А в конце он велел Оскару выписать мне постоянный пропуск, чтобы я ходил в театр каждый день. На спектакли, прогоны, репетиции и просто так, чтобы понять, что такое театр, как он организован, как работает и каковы роли режиссеров и актеров в этой работе.
Тут мне пришлось сказать, что я работаю на Горьковском автозаводе, а потому вынужден отказаться от пропуска. Алексей Дмитриевич развел руками:
– А вот в этом тебе самому придется разбираться. И чем скорее, тем лучше. Потому что ты написал пьесу, не соображая, как это делается. И она не сделанная, а – написанная.
Я вернулся в Горький, по утрам ходил принимать детали в подведомственном мне цехе, а вечерами переделывал пьесу по тем замечаниям, которые получил от Оскара Пильдона. Подумывал о демобилизации, но поскольку я закончил Бронетанковую академию, мне полагалось служить двадцать пять лет, как тому гипотетическому николаевскому солдату, о котором так любят рассказывать на школьных уроках истории.
Так бы я, наверно, и служил, если бы Хрущев не пообещал в ООН сократить 80 тысяч советских офицеров. Об этом было широко объявлено как о важнейшем шаге навстречу окончанию «холодной войны», и я решился написать рапорт, в котором сослался на свое жгучее желание «заняться литературным трудом», плохо представляя себе, что это такое, и – на слова Хрущева.
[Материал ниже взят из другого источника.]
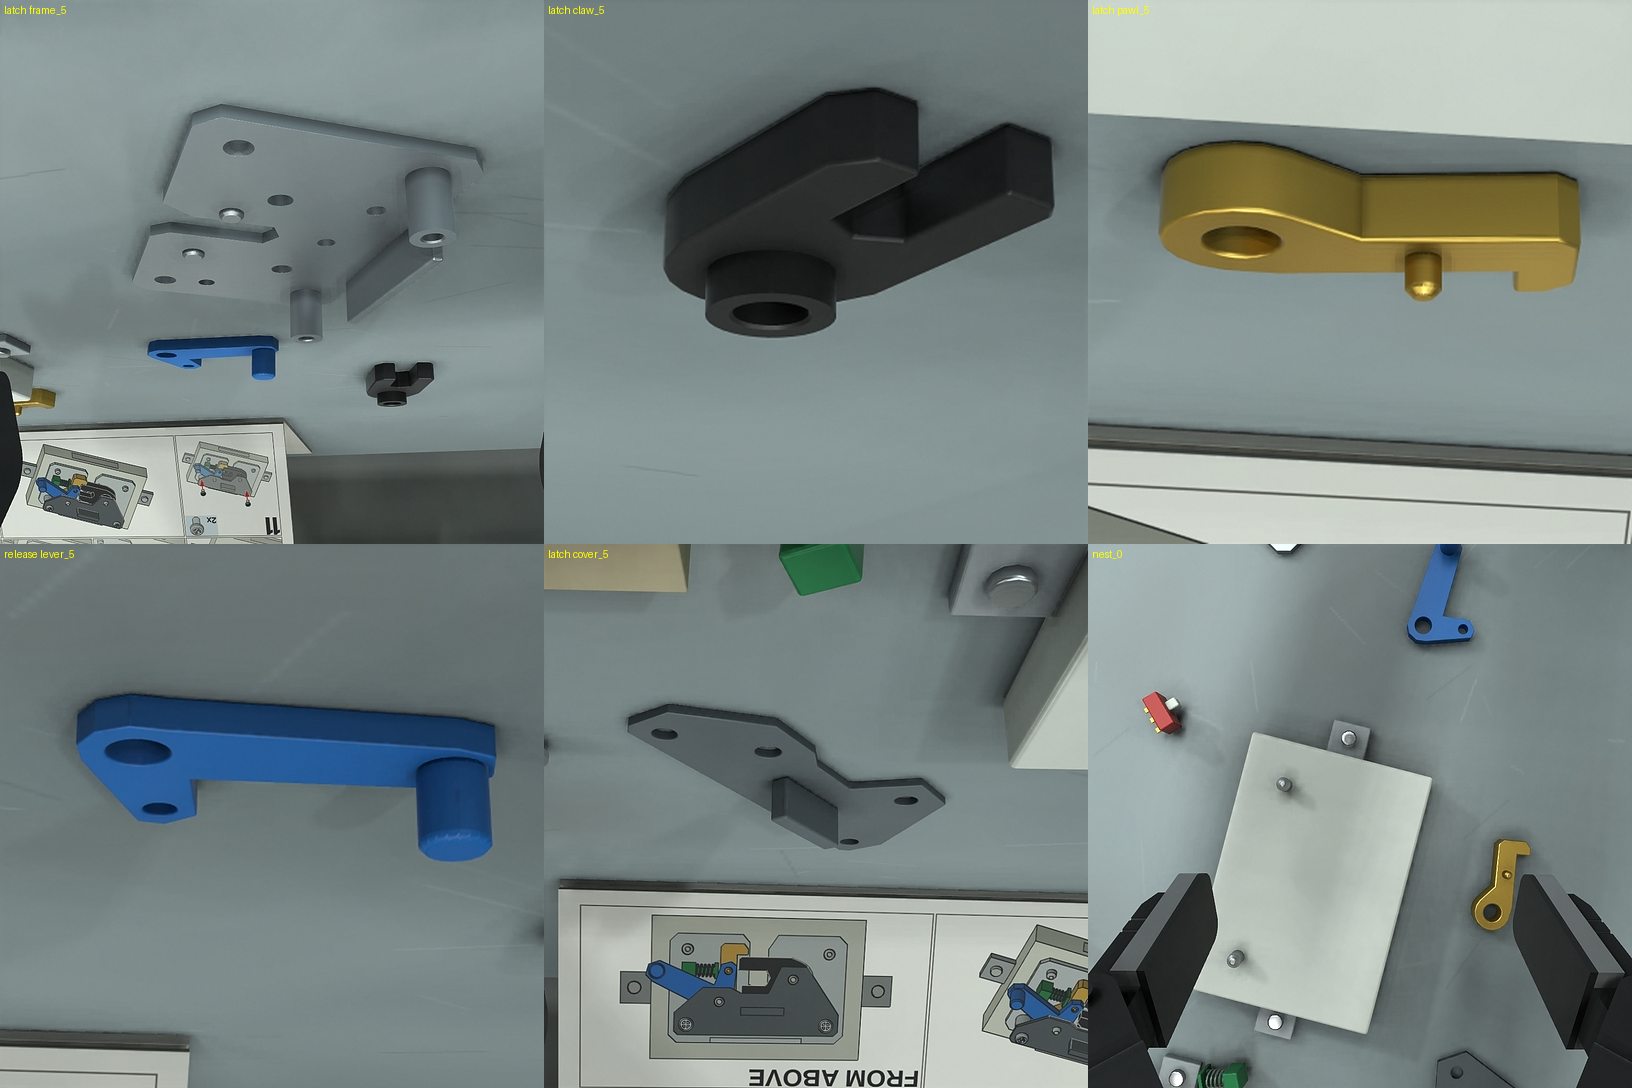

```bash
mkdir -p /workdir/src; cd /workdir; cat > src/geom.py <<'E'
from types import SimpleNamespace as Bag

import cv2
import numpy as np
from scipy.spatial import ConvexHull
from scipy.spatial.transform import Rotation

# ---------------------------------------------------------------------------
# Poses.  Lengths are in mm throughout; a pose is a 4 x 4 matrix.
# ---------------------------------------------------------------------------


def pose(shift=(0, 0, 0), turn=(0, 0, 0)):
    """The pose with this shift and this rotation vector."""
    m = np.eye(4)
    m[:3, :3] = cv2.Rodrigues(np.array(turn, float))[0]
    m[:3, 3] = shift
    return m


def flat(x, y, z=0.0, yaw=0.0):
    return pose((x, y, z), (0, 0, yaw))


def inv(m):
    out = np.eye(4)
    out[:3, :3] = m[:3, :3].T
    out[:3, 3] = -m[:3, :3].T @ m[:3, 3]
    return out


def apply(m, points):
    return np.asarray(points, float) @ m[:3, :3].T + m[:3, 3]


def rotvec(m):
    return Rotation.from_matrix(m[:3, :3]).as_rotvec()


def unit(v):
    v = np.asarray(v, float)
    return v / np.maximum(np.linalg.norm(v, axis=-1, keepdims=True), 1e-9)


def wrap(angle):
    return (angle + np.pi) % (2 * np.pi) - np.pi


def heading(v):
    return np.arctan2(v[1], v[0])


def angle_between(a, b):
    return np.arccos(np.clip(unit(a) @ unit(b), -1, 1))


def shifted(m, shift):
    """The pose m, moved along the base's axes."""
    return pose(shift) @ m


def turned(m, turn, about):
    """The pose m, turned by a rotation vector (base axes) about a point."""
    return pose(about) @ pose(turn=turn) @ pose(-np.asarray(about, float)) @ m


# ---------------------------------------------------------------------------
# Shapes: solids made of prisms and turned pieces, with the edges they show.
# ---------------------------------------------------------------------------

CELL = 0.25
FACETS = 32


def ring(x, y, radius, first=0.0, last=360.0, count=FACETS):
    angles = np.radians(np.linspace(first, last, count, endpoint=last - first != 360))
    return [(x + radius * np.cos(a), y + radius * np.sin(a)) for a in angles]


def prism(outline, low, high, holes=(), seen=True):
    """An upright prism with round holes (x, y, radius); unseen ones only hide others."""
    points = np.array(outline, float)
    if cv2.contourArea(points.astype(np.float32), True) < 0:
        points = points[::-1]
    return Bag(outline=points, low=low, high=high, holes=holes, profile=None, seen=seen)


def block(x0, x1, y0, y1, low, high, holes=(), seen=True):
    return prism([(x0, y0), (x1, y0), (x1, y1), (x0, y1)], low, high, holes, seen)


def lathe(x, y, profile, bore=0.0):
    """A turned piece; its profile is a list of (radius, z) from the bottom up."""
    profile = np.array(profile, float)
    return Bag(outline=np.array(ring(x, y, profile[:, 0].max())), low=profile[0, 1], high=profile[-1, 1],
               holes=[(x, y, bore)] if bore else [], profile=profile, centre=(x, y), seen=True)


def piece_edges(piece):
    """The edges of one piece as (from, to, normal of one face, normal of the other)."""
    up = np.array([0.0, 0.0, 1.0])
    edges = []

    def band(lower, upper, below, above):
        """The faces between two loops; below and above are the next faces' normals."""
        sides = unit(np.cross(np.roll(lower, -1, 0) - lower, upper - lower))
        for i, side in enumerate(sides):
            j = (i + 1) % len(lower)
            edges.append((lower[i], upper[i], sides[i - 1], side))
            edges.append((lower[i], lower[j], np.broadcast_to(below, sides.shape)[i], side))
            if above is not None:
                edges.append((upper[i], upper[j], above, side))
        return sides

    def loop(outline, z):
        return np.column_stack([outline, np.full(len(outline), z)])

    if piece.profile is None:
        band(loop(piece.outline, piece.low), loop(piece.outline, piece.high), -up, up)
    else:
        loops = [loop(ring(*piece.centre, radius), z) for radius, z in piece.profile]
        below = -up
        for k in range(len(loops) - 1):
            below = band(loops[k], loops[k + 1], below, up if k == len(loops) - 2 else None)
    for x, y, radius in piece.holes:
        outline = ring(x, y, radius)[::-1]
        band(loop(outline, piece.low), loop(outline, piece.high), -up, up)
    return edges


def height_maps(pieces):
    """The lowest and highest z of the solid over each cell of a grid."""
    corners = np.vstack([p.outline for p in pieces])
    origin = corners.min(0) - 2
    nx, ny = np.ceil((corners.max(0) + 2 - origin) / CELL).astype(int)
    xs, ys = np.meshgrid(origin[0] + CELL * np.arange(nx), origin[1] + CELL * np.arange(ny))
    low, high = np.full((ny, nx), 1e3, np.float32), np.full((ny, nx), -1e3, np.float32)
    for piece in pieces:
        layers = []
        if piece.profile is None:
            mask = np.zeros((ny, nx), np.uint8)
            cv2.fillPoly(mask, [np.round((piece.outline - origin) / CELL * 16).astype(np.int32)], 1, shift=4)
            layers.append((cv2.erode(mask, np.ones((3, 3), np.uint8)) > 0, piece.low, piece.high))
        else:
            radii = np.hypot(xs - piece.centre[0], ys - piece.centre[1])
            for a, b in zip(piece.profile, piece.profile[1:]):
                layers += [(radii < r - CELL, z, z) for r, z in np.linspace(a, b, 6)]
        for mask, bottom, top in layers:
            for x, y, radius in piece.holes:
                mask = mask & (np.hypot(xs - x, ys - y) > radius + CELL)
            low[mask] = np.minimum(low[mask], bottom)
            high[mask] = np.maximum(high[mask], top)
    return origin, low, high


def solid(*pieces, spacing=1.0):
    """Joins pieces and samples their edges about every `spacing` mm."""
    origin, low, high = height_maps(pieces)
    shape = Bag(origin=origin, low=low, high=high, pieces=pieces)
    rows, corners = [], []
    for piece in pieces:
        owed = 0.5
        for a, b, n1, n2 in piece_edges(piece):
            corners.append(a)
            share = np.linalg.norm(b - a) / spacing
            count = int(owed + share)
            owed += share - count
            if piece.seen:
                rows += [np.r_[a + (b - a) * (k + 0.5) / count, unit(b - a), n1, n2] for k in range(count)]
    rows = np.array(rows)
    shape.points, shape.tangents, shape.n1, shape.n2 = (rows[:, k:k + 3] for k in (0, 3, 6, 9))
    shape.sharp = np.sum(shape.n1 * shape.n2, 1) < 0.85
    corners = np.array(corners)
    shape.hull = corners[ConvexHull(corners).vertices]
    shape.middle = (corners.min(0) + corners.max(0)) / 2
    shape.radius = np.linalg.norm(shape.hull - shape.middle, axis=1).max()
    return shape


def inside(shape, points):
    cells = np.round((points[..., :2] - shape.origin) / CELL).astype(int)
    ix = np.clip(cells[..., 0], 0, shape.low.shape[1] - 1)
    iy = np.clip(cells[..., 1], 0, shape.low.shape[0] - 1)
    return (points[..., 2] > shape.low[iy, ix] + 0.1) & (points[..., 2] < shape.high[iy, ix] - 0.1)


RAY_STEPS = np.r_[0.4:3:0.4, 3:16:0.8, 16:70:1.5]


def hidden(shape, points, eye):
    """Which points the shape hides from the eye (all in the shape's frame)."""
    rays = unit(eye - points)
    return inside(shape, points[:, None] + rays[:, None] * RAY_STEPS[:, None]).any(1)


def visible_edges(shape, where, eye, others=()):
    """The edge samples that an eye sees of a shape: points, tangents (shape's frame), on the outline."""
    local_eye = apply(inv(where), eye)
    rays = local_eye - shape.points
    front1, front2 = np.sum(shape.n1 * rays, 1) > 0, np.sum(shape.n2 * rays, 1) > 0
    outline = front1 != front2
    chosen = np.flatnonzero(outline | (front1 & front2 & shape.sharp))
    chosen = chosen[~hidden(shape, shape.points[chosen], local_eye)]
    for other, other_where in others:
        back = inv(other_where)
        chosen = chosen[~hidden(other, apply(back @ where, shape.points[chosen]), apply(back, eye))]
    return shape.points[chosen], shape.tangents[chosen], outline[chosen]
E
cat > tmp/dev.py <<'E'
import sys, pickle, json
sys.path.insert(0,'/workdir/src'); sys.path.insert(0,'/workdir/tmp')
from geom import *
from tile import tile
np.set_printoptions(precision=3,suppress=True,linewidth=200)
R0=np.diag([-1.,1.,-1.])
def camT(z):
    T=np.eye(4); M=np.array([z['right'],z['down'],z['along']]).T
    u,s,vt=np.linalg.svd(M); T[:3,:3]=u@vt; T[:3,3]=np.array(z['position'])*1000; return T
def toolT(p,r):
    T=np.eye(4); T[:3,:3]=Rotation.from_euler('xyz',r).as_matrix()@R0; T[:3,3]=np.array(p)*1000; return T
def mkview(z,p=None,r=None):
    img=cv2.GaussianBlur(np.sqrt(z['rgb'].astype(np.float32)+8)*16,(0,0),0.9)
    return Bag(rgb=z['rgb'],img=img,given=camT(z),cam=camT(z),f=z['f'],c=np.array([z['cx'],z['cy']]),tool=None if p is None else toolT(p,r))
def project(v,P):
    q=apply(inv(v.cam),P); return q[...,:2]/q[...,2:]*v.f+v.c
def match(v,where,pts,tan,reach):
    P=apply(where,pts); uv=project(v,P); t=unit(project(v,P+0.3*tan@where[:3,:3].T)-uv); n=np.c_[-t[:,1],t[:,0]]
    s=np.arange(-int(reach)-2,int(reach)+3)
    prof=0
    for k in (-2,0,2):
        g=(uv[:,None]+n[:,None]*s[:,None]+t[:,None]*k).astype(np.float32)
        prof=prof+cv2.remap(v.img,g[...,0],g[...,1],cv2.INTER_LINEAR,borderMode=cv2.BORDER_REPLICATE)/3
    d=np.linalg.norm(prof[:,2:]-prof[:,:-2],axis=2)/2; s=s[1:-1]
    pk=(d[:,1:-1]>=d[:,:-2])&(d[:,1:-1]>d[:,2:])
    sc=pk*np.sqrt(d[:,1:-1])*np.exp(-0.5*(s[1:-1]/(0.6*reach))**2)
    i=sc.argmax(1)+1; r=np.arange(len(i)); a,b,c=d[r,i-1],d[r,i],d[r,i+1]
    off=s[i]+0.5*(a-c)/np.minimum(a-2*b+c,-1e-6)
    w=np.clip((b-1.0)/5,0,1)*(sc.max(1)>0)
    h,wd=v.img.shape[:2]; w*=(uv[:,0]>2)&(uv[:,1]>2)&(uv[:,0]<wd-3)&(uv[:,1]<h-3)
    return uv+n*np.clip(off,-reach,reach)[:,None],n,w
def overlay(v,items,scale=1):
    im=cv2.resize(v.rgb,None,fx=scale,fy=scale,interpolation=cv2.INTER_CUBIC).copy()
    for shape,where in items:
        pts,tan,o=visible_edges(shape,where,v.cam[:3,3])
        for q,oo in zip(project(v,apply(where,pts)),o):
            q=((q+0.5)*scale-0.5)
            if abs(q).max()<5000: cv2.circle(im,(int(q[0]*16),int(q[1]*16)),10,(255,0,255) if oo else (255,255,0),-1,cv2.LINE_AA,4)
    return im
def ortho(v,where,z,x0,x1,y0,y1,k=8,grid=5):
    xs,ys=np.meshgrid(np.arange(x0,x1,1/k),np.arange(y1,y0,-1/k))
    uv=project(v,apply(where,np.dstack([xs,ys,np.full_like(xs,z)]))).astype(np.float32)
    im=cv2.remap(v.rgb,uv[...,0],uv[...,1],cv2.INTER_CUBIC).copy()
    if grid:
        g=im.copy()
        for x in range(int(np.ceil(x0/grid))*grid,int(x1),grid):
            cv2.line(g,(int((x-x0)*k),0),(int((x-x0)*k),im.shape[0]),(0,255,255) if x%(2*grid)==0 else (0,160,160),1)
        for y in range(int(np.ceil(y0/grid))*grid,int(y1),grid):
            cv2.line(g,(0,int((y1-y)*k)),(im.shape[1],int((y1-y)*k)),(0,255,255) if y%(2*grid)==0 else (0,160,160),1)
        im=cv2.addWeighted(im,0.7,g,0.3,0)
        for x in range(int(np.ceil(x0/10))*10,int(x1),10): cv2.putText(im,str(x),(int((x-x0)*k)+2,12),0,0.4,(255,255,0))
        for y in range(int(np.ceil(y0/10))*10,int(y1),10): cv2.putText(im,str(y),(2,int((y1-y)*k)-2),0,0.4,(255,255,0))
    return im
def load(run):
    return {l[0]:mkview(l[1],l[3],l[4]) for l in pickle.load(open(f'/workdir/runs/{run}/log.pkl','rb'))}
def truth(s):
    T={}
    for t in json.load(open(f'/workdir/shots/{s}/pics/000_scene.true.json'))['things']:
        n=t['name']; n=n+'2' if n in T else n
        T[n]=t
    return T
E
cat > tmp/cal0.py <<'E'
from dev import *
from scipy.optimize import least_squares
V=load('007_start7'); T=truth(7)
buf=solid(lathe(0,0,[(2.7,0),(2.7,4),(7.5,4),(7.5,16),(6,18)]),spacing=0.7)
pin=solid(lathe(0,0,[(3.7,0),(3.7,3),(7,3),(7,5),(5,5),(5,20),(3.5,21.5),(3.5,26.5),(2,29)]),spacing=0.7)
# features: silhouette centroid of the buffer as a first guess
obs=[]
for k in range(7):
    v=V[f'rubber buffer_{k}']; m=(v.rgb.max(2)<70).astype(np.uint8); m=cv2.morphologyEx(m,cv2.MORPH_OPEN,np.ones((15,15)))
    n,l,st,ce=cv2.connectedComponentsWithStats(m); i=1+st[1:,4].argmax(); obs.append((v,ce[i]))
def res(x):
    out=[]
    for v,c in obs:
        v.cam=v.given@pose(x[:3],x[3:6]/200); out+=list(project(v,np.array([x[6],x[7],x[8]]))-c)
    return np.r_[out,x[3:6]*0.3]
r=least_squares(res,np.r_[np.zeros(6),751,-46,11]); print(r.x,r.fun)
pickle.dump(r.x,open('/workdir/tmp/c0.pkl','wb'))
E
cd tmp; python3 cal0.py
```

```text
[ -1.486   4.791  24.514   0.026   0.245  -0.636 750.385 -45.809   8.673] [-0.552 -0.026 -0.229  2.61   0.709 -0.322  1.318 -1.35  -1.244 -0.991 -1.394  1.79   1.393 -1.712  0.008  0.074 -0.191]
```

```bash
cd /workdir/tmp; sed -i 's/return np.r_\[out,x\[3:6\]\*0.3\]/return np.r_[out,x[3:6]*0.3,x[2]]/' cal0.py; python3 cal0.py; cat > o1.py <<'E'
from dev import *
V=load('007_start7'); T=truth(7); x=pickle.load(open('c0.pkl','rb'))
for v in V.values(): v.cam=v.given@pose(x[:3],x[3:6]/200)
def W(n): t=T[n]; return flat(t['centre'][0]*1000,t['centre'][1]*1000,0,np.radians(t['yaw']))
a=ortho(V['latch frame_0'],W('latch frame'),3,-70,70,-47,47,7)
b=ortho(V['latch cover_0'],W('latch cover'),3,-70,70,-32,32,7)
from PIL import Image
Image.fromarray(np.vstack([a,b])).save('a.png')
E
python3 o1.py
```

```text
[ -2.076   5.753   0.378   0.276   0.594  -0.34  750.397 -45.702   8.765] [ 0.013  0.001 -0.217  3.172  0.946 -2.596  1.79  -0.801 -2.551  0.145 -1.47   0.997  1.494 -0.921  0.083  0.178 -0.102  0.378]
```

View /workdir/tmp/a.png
В приемке, прямо скажем, обрадовались моему желанию добровольно уйти из армии. И я их понимаю: иметь перед глазами объект собственного подлого поведения, по меньшей мере, неприятно. А тут «объект» добровольно намеревается исчезнуть с глаз долой, а следовательно, и из сердца – вон.
Лисин без разговоров подписал мой рапорт, приложил к нему нелестную для меня характеристику и отправил «дело» по инстанциям. Вскоре воспоследствовал мой вызов в Москву, где и начались мои хождения по генеральским кабинетам.